The US delegation, of US congressmen and former government officials, visited the DPRK from Tuesday to Saturday. It was led by John Lewis, an arms control expert at Stanford University, and included Sigfried Hecker, who served from 1985 to 1997 as director of the Los Alamos National Laboratory which produced the first US nuclear bomb and still constructs nuclear weapons.

 

"As everybody knows, the United States compelled the DPRK to build nuclear deterrent (capability).
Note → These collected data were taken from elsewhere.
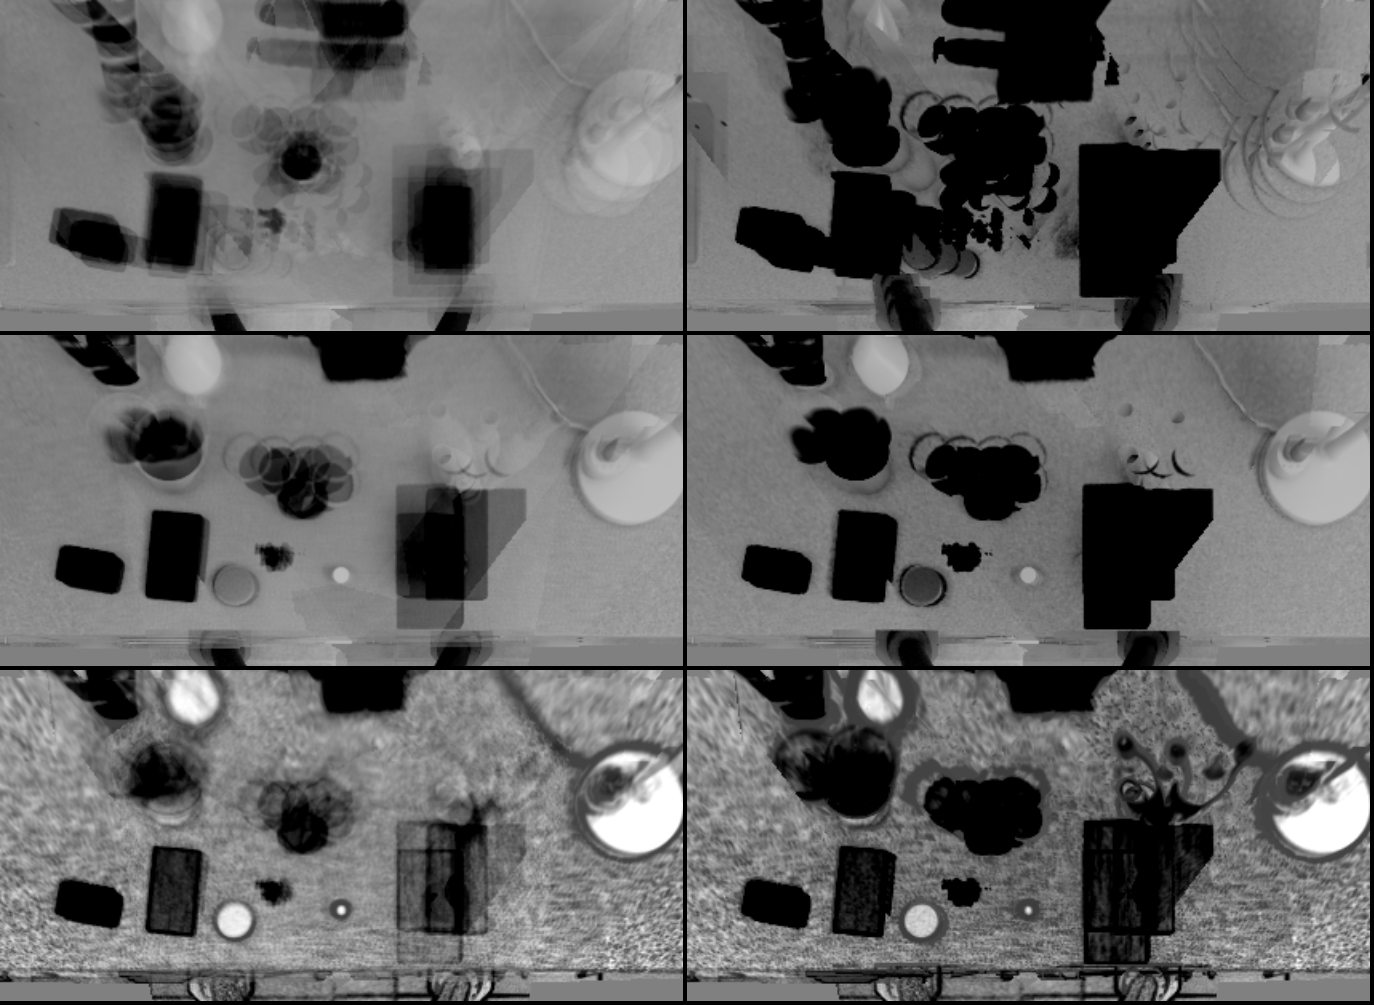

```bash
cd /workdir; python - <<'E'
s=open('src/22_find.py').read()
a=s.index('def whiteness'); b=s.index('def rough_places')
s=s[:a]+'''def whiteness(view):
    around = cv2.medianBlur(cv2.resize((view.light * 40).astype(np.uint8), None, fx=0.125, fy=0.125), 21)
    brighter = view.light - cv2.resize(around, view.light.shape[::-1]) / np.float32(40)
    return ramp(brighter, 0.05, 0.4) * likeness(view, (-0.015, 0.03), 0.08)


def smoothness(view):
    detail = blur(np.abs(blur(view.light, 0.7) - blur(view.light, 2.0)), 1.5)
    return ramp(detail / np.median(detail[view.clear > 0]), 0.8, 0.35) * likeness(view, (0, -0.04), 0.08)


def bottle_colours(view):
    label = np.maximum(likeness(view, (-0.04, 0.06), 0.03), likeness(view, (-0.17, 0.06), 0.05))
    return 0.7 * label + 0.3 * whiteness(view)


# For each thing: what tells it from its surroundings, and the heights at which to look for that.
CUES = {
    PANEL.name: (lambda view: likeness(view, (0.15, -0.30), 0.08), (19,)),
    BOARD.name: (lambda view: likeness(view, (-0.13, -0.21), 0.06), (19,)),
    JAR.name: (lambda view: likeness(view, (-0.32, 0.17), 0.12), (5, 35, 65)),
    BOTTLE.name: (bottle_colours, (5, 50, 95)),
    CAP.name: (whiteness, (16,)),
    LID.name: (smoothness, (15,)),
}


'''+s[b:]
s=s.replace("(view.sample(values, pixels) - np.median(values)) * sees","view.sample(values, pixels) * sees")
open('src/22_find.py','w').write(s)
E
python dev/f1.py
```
We showed this to Lewis and his party this time," a DPRK Foreign Ministry spokesman was cited.

 

The spokesman said the delegation was shown the DPRK's "nuclear deterrent" capability at Yongbyon, 90 km north of Pyongyang, to dispel media reports questioning DPRK's nuclear capability.

 

"The permission given by the DPRK to it (the delegation) to visit the facility was aimed at giving the Americans an opportunity to confirm the reality by themselves and ensure transparency as speculative reports and ambiguous information about the DPRK's nuclear activities are throwing hurdles in the way of settling the pending nuclear issue," the spokesman said.

 

"Transparency serves as a basis of realistic thinking and, at the same time, a basis for resolving the issue," the spokesman said. "We never employ a sleight of hand."

 

He also noted that the Americans visited Yongbyon as guests, not inspectors.

 

But he gave no indication how the DPRK displayed its nuclear deterrent force.

 

Pyongyang said last summer that it completed the reprocessing of 8,000 spent nuclear fuel rods.

 

On Tuesday, the DPRK said it is set to refrain from testing and producing nuclear weapons and even to stop operating its nuclear power industry for peaceful purpose as measures in the first phase of a package solution it proposed to settle the nuclear issue.

 

In the package solution, the DPRK says it will scrap its nuclear weapons program if Washington removes it from a US list of terrorism-sponsoring nations, resumes supplies of heavy fuel oil to it, normalizes relations and provides economic assistance.